Repeating this with the second character we see that a 'u' as the second character of the key gives an 'MI' as the decoded text, which is correct as to what we found for the plaintext RSA key.

This process can be continued until the entire key is found.



Now that we have the vigenere key we can decode the RSA key:

I put the decoded key in a new file and format it correctly and fix the permissions on my local attacker machine (600):

Using the decoded rsa key for the user "Zac", I am now able to ssh into the target machine:

 

Pivot to User & Flag Retrieval

Once on the machine as Zac, we don't yet have the permission to read the user flag.
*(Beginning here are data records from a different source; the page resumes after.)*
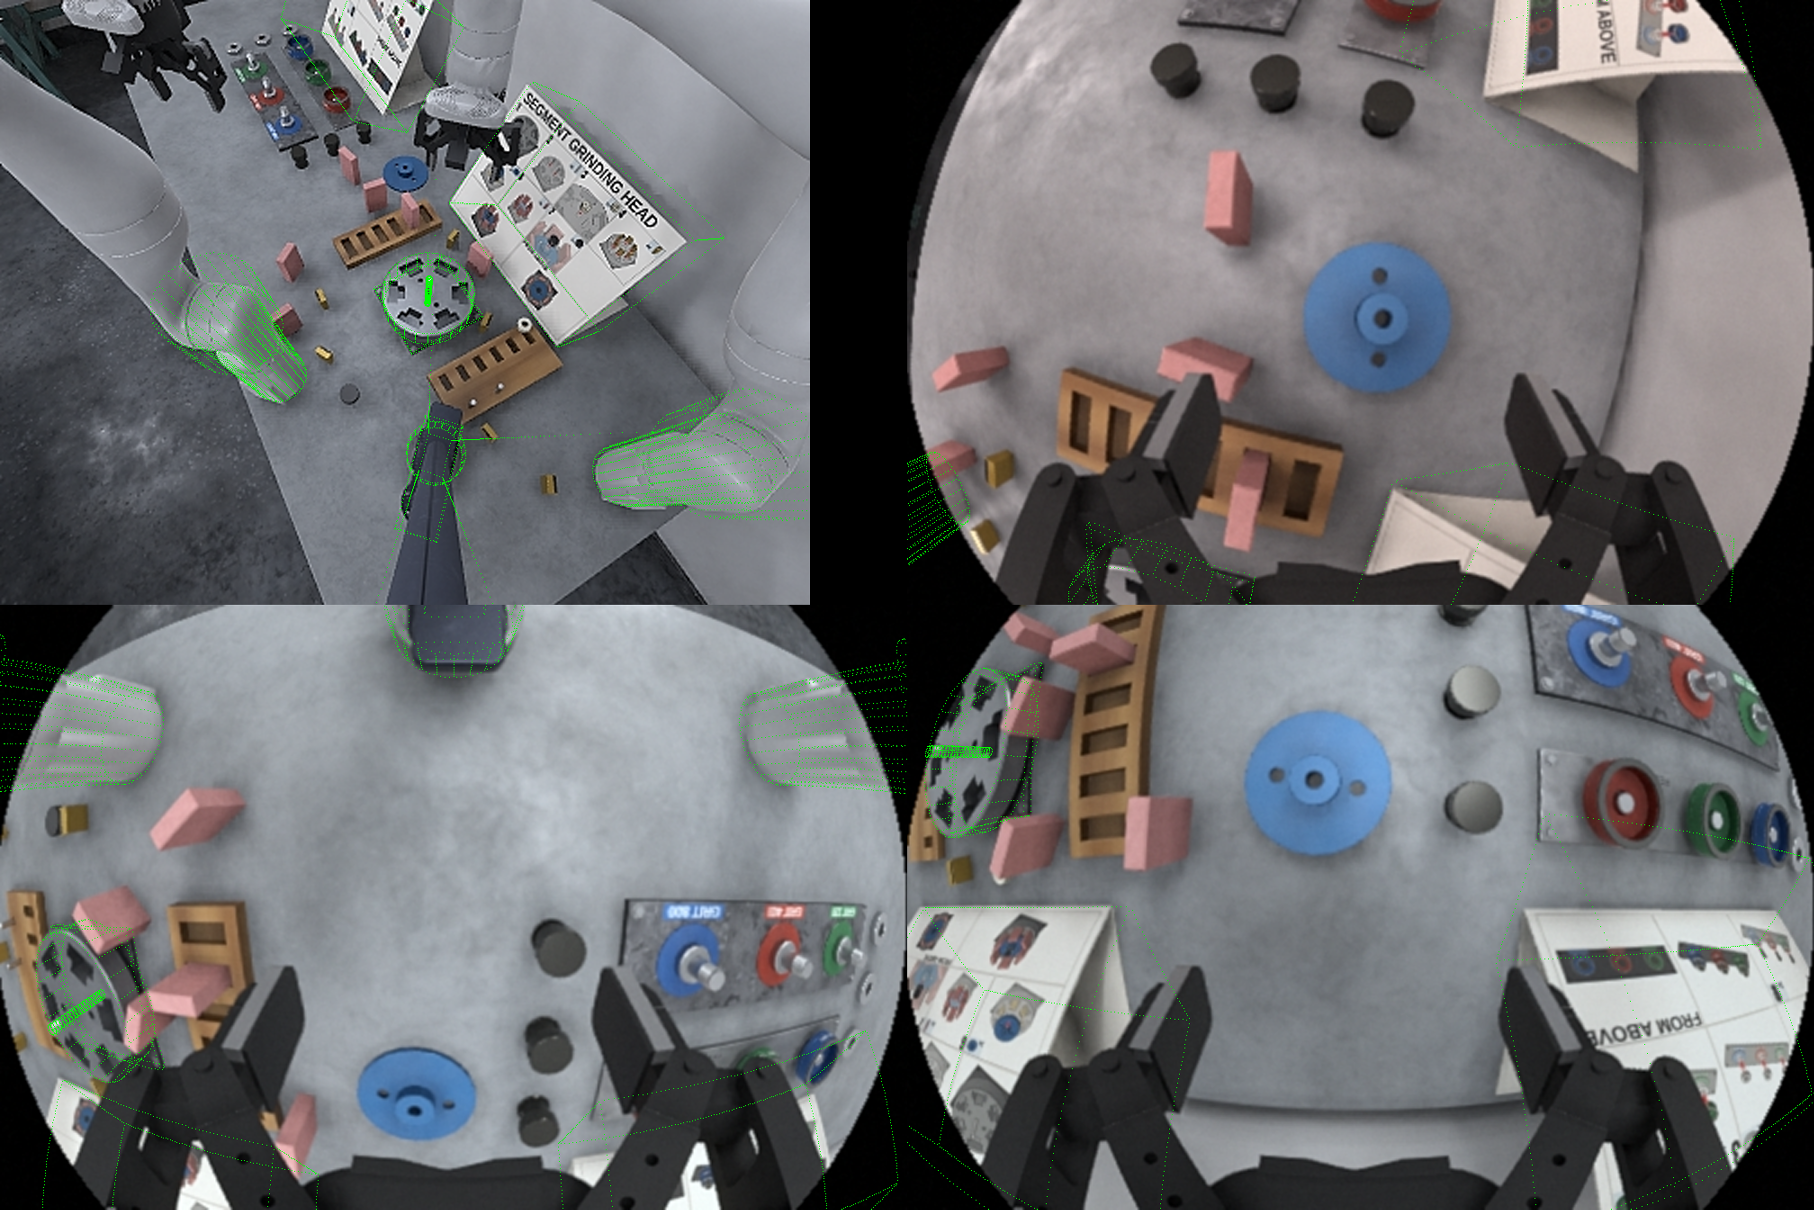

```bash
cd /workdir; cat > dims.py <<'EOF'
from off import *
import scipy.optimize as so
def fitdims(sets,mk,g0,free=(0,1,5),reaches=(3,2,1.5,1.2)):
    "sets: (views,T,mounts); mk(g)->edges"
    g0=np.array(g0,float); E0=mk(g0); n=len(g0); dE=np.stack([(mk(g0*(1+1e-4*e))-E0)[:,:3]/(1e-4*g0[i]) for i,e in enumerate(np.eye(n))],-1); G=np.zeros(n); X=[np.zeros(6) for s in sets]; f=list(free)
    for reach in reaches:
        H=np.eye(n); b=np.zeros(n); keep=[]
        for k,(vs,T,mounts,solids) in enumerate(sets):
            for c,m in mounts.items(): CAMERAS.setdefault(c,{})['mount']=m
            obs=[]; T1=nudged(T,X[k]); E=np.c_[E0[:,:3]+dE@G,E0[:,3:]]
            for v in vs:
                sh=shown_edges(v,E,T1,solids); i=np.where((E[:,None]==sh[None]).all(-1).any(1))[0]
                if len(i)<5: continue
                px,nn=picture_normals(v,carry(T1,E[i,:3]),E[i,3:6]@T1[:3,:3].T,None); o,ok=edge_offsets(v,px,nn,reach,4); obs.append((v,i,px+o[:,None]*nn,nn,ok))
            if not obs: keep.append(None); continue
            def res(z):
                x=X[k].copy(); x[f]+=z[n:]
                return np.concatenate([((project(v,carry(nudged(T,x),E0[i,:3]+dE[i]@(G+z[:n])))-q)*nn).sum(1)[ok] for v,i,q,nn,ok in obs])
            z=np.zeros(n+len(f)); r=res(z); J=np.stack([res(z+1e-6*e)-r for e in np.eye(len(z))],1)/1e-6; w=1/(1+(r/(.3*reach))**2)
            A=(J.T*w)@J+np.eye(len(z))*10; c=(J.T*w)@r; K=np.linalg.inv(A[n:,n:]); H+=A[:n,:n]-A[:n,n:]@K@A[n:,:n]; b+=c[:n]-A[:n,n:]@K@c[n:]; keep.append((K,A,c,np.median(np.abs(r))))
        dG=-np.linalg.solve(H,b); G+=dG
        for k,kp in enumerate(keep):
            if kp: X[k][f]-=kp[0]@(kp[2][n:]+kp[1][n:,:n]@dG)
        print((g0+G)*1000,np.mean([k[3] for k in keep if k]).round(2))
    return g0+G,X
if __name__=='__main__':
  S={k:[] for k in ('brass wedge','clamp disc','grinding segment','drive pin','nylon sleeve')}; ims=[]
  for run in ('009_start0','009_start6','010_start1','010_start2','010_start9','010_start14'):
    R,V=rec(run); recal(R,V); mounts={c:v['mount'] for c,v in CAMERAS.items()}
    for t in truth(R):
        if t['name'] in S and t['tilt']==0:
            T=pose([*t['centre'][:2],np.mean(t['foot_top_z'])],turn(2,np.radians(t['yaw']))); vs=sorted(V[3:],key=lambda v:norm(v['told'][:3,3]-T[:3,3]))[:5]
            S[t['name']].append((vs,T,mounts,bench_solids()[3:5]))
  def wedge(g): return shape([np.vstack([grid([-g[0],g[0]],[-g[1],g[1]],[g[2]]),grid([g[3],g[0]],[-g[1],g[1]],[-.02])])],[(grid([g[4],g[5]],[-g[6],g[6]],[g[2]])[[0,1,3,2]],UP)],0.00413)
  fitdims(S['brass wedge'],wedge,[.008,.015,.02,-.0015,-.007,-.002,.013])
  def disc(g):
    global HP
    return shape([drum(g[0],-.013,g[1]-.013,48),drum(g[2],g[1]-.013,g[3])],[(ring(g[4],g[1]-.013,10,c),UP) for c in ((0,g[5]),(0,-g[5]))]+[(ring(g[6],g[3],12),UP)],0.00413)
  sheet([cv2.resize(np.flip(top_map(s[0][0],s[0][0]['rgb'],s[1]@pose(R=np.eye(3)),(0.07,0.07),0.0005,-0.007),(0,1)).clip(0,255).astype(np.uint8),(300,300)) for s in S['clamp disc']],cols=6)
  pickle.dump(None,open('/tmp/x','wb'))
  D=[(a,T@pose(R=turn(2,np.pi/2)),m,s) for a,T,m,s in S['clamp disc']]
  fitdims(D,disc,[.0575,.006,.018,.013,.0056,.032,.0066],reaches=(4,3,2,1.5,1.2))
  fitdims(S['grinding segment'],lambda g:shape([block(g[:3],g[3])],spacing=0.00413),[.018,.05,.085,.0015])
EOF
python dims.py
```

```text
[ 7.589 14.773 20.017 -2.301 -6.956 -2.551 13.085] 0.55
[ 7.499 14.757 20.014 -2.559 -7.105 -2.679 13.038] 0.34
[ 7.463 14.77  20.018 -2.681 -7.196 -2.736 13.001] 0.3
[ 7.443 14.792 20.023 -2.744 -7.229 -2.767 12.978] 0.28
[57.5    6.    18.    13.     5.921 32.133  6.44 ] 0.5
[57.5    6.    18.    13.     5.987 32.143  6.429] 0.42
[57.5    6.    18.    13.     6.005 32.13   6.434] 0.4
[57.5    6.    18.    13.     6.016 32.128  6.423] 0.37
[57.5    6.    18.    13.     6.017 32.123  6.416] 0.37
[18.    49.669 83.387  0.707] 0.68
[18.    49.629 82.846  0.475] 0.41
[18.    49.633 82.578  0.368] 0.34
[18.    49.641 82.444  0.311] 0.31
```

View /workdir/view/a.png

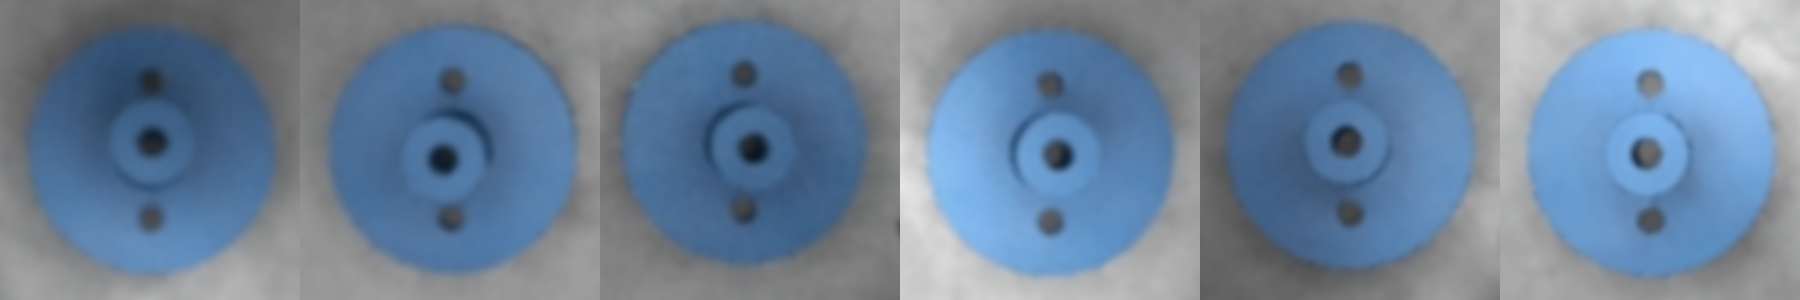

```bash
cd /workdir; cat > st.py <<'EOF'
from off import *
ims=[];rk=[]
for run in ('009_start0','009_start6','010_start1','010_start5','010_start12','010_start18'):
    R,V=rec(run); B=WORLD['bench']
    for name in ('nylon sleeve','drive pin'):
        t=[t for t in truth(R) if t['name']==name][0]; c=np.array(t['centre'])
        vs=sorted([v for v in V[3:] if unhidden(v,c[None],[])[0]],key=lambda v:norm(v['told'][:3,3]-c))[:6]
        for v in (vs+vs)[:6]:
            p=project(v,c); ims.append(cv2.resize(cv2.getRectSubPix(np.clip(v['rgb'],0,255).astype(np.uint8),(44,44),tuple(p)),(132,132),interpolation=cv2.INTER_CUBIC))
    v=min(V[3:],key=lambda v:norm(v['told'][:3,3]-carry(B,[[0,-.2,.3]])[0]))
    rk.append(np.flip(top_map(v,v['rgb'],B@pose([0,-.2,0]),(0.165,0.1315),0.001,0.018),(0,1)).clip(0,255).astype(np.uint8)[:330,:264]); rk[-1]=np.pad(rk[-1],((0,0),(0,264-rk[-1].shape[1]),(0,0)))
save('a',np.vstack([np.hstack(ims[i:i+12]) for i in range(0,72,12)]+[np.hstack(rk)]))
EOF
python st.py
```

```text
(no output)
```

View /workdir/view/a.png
So we need to pivot to a different user . The only other user on the machine is 'Hayley'.

Doing some manual enumeration, one thing I notice is that there is an internal port 139 open on the machine, as well as port 445:

This indicates that there's an internally facing SMB client being run. To access the share being hosted on there I set up a port forward from my attacker machine:

sudo ssh -L 445:localhost:445 zac@{ip} -i id_rsa

Once I have the SMB service forwarded to my local machine, I enumerate and find there's another note as well as a list of what appear to be passwords:

Brute forcing SSH with these passwords on Hayley's account we are successful!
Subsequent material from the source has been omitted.